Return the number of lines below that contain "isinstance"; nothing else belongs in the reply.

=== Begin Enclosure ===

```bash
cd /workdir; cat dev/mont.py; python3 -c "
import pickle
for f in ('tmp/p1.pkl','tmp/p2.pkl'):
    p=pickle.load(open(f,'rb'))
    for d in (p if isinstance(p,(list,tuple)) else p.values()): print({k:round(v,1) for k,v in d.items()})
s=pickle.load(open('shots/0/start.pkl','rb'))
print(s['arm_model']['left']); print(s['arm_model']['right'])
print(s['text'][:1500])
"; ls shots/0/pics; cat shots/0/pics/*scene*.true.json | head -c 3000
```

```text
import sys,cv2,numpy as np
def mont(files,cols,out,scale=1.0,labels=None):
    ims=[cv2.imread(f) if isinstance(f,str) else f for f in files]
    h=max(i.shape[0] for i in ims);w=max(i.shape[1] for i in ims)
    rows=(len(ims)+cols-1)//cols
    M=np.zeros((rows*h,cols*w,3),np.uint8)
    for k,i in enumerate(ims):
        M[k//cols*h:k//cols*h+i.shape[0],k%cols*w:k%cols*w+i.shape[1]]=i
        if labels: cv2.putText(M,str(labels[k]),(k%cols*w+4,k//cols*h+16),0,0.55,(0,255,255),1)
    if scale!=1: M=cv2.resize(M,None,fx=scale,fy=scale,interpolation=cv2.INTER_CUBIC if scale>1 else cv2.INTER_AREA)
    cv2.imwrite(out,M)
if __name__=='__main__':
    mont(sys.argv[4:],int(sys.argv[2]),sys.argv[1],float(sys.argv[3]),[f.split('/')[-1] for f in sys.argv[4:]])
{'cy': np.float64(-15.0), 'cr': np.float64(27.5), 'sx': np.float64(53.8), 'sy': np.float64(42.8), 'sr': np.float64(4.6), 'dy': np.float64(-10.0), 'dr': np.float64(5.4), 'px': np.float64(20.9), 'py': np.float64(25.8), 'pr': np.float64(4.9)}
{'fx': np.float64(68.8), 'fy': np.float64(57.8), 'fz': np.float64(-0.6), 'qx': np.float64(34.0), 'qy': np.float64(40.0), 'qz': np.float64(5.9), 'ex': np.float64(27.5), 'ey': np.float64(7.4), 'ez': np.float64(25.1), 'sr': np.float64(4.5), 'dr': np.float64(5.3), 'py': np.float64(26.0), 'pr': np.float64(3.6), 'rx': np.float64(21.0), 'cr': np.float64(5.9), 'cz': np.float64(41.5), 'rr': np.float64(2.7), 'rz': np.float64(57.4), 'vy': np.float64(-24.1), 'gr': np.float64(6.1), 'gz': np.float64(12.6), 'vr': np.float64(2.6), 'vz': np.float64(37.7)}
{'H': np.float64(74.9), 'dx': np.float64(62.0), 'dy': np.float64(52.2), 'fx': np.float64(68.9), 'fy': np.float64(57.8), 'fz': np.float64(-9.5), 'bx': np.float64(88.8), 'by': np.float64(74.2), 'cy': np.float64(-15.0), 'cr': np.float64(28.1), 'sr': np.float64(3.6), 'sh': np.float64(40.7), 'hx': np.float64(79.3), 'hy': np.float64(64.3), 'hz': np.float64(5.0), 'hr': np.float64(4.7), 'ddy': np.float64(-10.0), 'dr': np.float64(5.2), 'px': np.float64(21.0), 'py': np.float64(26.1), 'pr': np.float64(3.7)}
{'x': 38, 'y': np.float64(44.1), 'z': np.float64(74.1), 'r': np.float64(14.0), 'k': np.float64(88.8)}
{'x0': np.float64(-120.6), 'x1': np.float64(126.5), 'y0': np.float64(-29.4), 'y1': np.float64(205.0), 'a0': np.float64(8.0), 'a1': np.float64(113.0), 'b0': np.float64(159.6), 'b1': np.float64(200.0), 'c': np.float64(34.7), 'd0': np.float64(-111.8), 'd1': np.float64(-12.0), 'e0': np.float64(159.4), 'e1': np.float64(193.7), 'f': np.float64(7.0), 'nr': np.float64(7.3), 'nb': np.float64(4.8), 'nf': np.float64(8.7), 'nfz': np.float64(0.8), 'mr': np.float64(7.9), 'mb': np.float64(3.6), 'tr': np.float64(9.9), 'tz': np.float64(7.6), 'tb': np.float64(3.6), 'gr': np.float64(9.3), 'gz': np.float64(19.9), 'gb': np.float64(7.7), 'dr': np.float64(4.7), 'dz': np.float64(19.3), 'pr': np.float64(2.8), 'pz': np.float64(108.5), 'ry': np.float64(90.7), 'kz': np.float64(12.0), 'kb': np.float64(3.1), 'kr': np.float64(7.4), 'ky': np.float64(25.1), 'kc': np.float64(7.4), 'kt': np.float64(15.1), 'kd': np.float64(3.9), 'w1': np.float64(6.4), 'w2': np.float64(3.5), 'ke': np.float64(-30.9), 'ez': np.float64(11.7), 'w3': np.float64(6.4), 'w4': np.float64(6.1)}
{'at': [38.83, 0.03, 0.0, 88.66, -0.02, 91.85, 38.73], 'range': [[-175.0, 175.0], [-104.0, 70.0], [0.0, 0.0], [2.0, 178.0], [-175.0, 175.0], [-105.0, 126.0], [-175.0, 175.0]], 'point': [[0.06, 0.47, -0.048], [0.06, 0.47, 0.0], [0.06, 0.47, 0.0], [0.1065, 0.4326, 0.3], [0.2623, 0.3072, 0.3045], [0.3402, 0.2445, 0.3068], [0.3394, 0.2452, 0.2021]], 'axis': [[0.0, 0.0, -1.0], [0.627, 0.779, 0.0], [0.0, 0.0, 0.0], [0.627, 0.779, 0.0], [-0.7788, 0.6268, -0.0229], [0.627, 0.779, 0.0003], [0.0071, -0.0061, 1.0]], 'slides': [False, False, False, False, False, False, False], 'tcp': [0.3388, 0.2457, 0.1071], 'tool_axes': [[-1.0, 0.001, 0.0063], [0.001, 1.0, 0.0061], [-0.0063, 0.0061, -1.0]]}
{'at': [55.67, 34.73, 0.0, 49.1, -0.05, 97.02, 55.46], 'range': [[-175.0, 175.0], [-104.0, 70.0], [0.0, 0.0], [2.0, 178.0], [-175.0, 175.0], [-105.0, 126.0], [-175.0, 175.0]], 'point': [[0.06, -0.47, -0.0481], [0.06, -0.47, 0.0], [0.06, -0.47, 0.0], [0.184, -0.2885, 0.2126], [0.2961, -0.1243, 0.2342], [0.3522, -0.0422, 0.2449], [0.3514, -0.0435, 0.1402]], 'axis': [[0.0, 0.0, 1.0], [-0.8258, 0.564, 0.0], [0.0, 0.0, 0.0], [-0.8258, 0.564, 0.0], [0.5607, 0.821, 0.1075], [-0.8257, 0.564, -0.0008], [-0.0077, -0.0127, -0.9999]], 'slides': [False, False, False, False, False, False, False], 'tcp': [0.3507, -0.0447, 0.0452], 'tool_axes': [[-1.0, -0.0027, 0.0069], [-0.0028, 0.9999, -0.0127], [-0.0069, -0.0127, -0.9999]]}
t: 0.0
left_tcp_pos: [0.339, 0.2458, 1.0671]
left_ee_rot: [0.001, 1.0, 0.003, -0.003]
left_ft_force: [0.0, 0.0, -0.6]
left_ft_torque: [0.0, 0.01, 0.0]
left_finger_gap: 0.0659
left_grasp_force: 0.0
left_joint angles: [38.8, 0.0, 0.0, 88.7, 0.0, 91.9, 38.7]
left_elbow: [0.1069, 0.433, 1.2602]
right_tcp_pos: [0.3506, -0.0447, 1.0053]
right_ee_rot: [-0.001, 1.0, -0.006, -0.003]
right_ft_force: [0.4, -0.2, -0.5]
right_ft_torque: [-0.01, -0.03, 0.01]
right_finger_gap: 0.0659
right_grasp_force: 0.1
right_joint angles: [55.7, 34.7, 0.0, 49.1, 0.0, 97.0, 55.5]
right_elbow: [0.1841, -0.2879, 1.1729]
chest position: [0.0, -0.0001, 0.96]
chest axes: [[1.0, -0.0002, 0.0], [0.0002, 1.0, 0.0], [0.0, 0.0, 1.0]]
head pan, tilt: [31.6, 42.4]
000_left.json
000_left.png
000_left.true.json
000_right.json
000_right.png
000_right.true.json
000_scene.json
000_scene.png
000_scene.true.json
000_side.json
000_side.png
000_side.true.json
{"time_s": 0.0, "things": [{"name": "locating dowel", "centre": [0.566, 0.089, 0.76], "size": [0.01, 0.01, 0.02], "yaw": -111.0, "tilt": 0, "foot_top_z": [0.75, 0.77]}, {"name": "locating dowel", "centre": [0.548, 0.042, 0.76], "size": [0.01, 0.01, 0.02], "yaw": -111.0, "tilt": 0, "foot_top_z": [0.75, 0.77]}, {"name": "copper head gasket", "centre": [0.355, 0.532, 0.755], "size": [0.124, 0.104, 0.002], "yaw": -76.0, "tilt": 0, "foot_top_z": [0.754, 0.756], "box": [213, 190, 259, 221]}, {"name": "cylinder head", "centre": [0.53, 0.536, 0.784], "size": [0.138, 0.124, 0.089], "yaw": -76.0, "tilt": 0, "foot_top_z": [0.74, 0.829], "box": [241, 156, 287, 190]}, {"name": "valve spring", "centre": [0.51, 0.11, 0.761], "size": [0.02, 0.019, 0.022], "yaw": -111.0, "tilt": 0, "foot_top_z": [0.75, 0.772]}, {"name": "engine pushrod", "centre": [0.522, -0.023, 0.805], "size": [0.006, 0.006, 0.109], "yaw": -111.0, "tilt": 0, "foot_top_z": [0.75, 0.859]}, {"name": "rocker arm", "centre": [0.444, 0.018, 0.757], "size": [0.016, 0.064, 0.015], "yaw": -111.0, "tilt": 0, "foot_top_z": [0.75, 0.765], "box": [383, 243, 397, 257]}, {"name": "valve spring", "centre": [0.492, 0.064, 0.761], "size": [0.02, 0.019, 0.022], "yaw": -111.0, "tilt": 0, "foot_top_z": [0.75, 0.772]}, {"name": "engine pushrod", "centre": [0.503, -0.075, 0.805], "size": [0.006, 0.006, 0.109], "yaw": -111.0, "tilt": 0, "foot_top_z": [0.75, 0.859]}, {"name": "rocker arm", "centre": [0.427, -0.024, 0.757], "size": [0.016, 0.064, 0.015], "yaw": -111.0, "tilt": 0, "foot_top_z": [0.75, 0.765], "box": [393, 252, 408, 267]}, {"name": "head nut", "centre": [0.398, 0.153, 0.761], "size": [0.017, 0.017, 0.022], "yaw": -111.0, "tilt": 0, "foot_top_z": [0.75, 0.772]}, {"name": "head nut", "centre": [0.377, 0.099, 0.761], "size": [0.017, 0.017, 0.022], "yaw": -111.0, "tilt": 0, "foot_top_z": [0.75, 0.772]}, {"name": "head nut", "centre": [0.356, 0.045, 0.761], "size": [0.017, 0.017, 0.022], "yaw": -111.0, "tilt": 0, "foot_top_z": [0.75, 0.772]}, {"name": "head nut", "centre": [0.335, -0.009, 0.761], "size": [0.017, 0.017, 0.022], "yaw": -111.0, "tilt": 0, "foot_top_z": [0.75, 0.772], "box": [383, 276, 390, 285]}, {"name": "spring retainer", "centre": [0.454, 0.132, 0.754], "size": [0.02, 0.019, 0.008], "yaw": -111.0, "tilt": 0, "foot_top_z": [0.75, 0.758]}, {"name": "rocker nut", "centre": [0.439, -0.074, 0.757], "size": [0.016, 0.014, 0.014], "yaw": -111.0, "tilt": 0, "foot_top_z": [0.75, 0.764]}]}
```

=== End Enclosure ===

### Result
2